What follows are some concepts that guide the development of Benchmark meant to kept it versatile, simple, and relevant.

### Self-guided API
The *Bench* API uses the builder pattern to guide the test writer in generating data, executing queries, and fetching results. There is a single API entry point where a user can follow the dots and look at the code-insight and Javadocs that pop up in the IDE. Default properties can be overriden by builder-style "with" methods like *withRowCount()*. A middle ground is taken between text configuration and configuration fully-expressed in code to keep things simple and readable.

### Scale Rather Than Iterations
Repeating tests can be useful for testing the effects of caching (e.g. load file multiple times; is it faster on subsequent loads?), or overcoming a lack of precision in OS timers (e.g. run a fast function many times and average), or average out variability between runs (there are always anomalies). On the other hand, if the context of the test is processing large data sets, then it's better to measure against large data sets where possible. This provides a benchmark test that's closer to the real thing when it comes to memory consumption, garbage collection, thread usage, and JIT optimizations.
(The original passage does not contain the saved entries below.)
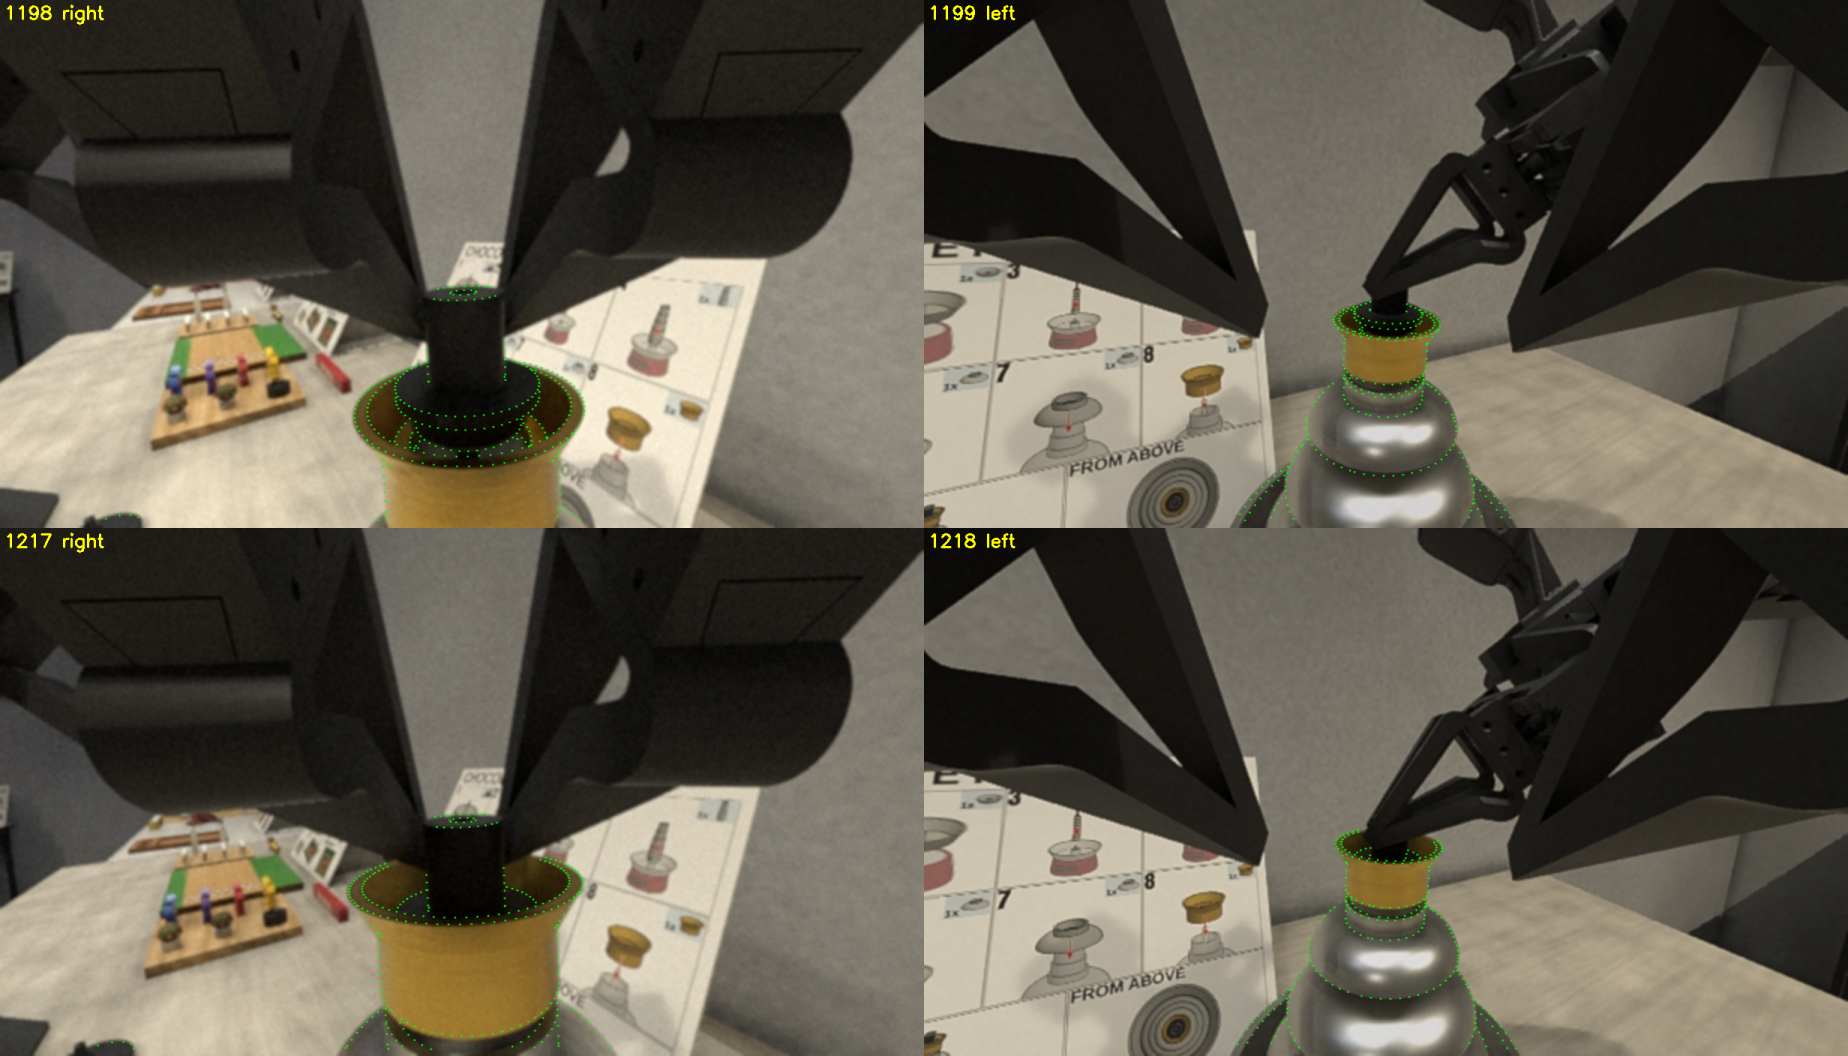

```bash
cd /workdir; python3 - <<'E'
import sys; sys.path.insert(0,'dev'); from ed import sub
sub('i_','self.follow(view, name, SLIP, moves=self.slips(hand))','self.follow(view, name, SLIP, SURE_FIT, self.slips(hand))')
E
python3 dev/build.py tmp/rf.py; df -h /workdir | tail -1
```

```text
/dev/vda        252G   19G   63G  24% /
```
Repeating tests, though useful in some scenarios, can have the effect of taking the operation under test out of the benchmark equation because of cached results, resets for each iteration, limited heap usage, or smaller data sets that are too uniform.

### Adjust Scale For Each Test
When measuring a full set of benchmarks for transforming data, some benchmarks will naturally be faster than others (e.g. sums vs joins). Running all benchmarks at the same scale (e.g. 10 million rows) could yield results where one benchmark takes a minute and another takes 100 milliseconds. Is the 100 ms test meaningful, especially when measured in a JVM? Not really, because there is no time to assess the impact of JVM ergonomics or the effect of OS background tasks. A better way is to set scale multipliers to amplify row count for tests that need it and aim for a meaningful test duration.

### Test-centric Design
Want to know what tables and operations the test uses? Go to the test. Want to know what the framework is doing behind the scenes? Step through the test. Want to run one or more tests? Start from the test rather than configuring an external tool and deploying to that. Let the framework handle the hard part. The point is that a benchmark test against a remote server should be as easy and clear to write as a unit test. As far as is possible, data generation should be defined in the same place it's used... in the test.

### Running in Multiple Contexts
Tests are developed by test-writers, so why not make it easy for them? Run tests from the IDE for ease of debugging. Point the tests to a local or a remote Deephaven Server instance. Or package tests in a jar and run them locally or remotely from the Benchmark uber-jar. The same tests should work whether running everything on the same system or different system.

### Measure Where It Matters
The Benchmark framework allows the test-writer to set each benchmark measurement from the test code instead of relying on a mechanism that measures automatically behind the scenes. Measurements can be taken across the execution of the test locally with a *Timer* like in the [JoinTablesFromKafkaStreamTest](/src/it/java/io/deephaven/benchmark/tests/internal/examples/stream/JoinTablesFromKafkaStreamTest.java) example test or fetched from the remote Deephaven instance where the test is running as is done in the [StandardTestRunner](/src/it/java/io/deephaven/benchmark/tests/standard/StandardTestRunner.java) used for nightly Deephaven benchmarks. Either way the submission of the result to the Benchmark framework is under the test-writer's control.

### Preserve and Compare
Most benchmarking efforts involve a fixed timeline for "improving performance" rather than tracking the performance impacts of code changes day-to-day. This can be effective, but how do you know if future code changes are degrading performance unless benchmarking is done every day. A better way is to preserve benchmarking results every day and compare to the results from the previous week. To avoid death by a thousand cuts, compare release to release as well for the same benchmarks. Also, compare benchmarks for your product with other products for equivalent operations.